How many people do you send the letter or text or e-mail to?
Probably between 50 and 100 or something. It needs a lot of la-la-las and ooh-ooh-oohs!
So I have to tell you that an old party trick of mine was that I used to be able to do a killer impression of you, specifically on the song "Chinese Children." Got any favorite party tricks?
I like to pretend I know how to dagger. You know that dance? It's super sexual, insane dancing that's been banned in Jamaica because people are getting hurt. Pelvic bones are broken because it's so violent in its execution. The kids are into it but they're getting broken pelvic bones because of it. So I'll go to a party and air dagger. But it looks more like I'm having a seizure. But it's a sexy seizure. Oh, and I'd also like to imitate you doing me doing "Chinese Children."

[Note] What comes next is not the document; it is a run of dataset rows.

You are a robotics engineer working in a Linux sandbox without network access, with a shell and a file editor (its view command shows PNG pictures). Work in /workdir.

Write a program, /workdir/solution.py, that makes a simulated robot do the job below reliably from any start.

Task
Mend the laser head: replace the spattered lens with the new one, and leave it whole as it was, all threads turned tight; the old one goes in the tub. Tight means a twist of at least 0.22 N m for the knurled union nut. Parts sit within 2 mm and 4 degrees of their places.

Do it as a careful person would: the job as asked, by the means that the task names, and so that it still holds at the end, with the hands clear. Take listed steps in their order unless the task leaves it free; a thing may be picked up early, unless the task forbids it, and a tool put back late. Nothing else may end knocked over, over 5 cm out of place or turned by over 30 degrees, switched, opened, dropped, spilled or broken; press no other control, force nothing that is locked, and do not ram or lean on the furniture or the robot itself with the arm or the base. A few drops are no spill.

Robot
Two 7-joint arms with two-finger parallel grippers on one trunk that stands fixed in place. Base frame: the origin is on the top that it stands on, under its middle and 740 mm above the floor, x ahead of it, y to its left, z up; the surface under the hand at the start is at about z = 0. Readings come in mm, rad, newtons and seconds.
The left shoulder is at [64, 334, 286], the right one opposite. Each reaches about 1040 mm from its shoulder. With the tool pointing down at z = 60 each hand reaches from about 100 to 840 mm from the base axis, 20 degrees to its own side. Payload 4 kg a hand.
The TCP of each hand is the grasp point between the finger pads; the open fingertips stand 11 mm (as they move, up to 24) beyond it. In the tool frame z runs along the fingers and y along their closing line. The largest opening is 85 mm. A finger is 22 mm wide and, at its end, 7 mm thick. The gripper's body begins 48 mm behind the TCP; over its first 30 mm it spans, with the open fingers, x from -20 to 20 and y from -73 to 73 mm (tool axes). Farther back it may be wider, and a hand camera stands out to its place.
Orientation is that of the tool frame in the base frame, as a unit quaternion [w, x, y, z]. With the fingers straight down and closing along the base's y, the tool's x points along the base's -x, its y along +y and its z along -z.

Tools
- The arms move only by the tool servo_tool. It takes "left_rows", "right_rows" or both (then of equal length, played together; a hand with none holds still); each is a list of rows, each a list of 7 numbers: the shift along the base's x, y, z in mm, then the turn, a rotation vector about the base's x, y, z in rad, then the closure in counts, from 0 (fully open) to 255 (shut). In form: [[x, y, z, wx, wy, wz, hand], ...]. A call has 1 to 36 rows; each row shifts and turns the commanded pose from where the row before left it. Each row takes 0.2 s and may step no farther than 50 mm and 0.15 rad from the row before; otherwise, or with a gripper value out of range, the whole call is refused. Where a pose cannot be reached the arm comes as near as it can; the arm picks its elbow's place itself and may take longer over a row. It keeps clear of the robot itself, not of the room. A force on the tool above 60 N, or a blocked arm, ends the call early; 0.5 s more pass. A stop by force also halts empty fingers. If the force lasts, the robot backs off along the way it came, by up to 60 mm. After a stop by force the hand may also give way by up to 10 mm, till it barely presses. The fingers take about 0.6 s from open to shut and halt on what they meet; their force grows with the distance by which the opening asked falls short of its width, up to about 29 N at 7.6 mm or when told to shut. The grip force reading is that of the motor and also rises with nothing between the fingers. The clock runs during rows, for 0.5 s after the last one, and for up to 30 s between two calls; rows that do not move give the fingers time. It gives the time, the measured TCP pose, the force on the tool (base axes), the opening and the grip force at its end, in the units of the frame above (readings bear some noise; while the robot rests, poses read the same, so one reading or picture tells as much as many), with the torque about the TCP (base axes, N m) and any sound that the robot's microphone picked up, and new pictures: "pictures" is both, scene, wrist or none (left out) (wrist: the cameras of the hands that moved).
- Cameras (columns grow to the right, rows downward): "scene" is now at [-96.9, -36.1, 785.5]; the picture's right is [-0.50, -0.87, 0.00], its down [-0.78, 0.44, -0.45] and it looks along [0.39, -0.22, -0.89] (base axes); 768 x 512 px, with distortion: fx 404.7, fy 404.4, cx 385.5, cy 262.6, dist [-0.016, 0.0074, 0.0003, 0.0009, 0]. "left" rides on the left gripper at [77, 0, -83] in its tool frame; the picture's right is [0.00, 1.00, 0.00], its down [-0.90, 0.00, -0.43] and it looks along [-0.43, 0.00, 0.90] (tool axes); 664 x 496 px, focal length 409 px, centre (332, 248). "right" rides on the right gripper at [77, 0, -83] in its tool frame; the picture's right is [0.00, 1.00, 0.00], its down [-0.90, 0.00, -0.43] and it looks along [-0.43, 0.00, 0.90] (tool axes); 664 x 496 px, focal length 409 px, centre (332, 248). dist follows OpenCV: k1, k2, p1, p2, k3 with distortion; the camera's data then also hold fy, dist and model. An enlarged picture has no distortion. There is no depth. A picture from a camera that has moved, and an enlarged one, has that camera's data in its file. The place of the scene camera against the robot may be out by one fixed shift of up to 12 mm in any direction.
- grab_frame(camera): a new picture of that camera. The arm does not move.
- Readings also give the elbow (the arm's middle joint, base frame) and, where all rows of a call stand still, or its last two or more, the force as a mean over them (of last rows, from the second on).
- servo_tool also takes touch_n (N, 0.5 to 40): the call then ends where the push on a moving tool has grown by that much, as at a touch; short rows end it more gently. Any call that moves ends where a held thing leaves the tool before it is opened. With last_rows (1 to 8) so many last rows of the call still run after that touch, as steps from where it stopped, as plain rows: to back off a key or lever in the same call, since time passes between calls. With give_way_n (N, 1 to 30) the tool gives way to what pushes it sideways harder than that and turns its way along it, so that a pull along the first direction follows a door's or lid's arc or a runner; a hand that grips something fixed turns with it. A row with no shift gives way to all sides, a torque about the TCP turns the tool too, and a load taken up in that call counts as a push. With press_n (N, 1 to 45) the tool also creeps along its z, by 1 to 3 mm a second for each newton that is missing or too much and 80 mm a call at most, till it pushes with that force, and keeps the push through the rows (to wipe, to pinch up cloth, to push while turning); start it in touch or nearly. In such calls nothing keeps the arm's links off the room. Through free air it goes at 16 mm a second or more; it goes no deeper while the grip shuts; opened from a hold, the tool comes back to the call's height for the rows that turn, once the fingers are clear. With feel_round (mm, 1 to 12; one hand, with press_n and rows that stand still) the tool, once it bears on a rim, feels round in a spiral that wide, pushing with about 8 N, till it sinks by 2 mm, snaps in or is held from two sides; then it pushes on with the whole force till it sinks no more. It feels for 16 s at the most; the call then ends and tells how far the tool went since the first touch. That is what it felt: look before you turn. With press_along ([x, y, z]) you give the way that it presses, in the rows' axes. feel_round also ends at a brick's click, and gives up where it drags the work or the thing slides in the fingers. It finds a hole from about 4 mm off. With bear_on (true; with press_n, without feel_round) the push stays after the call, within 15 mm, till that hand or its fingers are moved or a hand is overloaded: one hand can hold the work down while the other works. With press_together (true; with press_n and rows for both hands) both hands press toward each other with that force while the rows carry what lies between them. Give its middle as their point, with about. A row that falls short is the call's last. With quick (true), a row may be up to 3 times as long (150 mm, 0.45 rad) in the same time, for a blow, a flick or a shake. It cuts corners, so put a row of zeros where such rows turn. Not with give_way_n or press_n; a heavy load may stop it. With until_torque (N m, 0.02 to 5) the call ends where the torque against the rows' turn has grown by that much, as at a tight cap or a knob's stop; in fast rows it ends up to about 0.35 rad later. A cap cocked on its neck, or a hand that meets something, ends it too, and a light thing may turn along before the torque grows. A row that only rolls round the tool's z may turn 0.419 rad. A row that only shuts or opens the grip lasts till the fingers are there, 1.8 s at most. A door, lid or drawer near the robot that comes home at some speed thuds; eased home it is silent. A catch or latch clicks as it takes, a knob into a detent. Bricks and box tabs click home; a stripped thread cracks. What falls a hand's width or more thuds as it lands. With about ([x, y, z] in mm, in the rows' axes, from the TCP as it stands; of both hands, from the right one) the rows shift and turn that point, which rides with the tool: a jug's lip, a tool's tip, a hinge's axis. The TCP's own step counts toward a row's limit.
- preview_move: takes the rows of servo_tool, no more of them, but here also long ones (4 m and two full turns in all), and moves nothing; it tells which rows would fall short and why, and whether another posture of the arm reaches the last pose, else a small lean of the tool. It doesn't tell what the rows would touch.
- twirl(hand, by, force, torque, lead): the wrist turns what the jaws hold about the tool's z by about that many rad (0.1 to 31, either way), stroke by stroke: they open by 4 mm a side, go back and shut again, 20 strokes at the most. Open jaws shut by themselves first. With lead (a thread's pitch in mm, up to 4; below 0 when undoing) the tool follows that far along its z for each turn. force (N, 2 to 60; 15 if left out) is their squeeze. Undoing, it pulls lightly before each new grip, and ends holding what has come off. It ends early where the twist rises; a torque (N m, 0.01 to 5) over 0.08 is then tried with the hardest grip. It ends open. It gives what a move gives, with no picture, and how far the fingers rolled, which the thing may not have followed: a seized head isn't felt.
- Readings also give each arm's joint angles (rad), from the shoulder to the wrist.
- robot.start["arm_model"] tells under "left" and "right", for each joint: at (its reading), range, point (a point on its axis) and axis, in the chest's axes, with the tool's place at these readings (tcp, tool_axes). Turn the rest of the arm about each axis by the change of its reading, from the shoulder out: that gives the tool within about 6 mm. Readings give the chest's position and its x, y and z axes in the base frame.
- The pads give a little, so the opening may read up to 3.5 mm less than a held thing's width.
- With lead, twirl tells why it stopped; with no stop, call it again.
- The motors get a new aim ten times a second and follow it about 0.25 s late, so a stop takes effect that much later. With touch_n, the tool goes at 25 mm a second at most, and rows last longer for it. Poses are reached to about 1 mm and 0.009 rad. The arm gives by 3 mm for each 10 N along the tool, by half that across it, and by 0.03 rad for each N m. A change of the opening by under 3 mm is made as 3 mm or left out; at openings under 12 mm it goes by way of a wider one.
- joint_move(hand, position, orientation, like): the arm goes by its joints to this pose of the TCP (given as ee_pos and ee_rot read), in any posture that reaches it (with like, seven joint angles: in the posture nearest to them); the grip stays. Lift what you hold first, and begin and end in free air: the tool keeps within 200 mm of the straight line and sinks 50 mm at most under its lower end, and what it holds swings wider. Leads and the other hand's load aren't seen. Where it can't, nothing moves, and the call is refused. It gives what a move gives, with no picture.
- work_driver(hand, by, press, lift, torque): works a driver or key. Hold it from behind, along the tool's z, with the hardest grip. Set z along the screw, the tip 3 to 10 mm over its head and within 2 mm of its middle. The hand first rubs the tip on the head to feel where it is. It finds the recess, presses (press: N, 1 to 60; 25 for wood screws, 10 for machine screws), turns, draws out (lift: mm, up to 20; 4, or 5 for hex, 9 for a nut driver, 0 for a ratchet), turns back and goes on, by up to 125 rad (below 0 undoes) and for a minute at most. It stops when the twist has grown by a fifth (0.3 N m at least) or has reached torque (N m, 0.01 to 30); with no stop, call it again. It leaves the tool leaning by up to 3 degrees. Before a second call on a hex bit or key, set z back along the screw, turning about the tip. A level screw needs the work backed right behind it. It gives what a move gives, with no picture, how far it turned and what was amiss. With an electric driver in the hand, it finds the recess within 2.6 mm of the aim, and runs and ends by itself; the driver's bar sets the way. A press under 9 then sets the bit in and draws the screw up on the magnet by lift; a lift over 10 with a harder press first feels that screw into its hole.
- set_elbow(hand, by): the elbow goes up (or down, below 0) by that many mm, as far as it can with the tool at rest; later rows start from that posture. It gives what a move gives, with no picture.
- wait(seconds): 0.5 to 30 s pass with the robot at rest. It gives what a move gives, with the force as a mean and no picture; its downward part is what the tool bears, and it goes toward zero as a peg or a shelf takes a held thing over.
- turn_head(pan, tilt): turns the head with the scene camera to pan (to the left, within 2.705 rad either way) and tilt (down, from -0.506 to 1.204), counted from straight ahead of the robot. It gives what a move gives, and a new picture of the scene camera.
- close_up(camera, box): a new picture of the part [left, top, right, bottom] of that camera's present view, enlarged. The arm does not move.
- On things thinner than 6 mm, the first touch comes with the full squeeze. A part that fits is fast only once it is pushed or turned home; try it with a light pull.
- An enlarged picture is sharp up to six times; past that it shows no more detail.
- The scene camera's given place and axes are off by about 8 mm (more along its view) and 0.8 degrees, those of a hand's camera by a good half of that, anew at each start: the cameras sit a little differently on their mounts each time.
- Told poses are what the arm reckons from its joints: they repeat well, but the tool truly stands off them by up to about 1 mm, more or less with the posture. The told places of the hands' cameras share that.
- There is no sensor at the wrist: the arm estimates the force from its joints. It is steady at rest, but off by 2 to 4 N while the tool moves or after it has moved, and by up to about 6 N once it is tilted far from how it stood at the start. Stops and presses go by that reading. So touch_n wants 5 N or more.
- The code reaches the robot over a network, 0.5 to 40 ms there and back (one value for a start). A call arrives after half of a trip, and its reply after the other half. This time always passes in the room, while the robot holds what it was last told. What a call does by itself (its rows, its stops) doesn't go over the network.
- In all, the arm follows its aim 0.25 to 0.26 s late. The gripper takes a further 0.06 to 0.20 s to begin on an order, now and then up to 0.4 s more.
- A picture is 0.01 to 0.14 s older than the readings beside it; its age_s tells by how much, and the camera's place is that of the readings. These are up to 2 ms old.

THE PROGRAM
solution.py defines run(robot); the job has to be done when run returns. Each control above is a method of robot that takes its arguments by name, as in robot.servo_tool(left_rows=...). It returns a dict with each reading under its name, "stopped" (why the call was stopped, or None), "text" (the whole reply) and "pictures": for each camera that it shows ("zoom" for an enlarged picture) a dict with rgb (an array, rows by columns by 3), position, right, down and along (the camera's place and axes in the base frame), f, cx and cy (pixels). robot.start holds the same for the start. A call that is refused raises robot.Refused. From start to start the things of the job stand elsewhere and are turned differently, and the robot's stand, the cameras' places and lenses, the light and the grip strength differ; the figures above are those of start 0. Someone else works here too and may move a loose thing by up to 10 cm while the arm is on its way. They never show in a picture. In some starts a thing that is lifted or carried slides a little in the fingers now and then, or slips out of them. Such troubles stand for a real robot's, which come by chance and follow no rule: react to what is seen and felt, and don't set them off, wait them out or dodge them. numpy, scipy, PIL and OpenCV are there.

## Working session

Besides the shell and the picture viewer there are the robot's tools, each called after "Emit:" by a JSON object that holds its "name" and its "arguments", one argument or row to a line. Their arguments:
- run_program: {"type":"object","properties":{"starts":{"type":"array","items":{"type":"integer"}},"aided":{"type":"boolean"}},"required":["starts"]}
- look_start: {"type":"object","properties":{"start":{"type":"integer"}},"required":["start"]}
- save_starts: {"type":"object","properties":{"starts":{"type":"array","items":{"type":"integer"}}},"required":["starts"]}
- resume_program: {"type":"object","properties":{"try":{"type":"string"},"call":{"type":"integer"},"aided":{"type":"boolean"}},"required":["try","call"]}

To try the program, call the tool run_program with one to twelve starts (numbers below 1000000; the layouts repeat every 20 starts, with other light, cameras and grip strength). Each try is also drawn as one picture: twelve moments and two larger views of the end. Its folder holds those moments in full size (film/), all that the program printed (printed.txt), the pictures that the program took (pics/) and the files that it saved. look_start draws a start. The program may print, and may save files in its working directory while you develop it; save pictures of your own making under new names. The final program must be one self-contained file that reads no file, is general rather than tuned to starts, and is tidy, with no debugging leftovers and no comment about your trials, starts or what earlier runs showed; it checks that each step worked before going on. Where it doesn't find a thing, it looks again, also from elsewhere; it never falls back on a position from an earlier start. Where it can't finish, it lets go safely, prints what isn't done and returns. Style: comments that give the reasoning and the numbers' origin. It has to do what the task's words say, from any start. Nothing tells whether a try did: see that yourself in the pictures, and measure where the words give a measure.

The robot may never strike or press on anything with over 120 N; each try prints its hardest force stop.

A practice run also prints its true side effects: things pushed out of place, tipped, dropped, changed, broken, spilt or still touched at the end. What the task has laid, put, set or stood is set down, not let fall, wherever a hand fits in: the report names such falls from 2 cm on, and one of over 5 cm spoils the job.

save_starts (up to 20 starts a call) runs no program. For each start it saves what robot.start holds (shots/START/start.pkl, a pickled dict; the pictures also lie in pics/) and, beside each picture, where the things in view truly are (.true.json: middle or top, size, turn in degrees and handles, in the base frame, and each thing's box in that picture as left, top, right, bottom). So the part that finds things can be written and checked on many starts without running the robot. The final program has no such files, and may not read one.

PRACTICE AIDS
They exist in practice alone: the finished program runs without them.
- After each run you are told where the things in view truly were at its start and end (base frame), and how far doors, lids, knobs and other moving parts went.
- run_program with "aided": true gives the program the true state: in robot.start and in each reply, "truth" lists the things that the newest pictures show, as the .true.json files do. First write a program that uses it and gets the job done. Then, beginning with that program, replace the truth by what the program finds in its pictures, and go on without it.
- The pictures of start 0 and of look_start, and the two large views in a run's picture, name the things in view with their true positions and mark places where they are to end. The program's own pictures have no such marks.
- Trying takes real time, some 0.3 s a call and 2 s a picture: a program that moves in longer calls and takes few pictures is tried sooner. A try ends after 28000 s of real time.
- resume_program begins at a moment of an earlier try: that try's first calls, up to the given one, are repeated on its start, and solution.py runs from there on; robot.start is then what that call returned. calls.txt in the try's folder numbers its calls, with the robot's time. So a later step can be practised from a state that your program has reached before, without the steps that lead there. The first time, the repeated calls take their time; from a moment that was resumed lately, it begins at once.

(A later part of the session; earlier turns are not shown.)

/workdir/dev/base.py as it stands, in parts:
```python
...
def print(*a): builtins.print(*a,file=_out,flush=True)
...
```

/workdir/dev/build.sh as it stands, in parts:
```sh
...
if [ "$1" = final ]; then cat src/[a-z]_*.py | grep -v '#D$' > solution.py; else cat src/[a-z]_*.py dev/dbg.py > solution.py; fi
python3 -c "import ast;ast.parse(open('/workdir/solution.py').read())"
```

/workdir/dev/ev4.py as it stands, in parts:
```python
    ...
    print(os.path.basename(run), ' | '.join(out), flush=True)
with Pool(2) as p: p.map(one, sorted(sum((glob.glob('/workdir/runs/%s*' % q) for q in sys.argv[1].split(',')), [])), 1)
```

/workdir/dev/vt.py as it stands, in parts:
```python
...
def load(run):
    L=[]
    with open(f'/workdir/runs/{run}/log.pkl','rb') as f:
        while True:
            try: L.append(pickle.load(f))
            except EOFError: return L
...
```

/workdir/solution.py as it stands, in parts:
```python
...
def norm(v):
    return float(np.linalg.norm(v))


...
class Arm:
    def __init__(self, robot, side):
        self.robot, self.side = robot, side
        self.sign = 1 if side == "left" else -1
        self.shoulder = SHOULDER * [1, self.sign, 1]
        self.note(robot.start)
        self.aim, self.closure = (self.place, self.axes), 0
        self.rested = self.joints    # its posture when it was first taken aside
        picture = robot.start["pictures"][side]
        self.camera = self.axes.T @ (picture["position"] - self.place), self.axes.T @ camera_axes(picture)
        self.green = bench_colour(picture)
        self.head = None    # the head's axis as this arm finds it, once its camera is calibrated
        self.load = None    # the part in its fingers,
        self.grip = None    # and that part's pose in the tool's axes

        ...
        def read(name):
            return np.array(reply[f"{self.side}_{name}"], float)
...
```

So you're playing in D.C. the day before Thanksgiving. You're not playing a show on Thanksgiving, so are you going to have some sort of feast in D.C.?
Well my dad and [a friend] will be there. There's this old Bedouin recipe for a festival and we do that every year. We can't do it exactly, but we can approximate it. So what you do is you stuff a fish with eggs. Then you put that in a chicken. Then you put that in a sheep. Then you put that in a camel. And then you let it roast for a long time. So we just try to approximate as best we can. There's some Amish distributors that we know that sell sheep and stuff like that.
The thing is, I don't really eat any of these things. But they do, so I help with that and just eat some mung beans or something. Then I'll go to one of the Ethiopian restaurants. The best thing about being in D.C. is that you have the best Ethiopian restaurants. So I'll just do that. And then go looking for Ian Svenonious.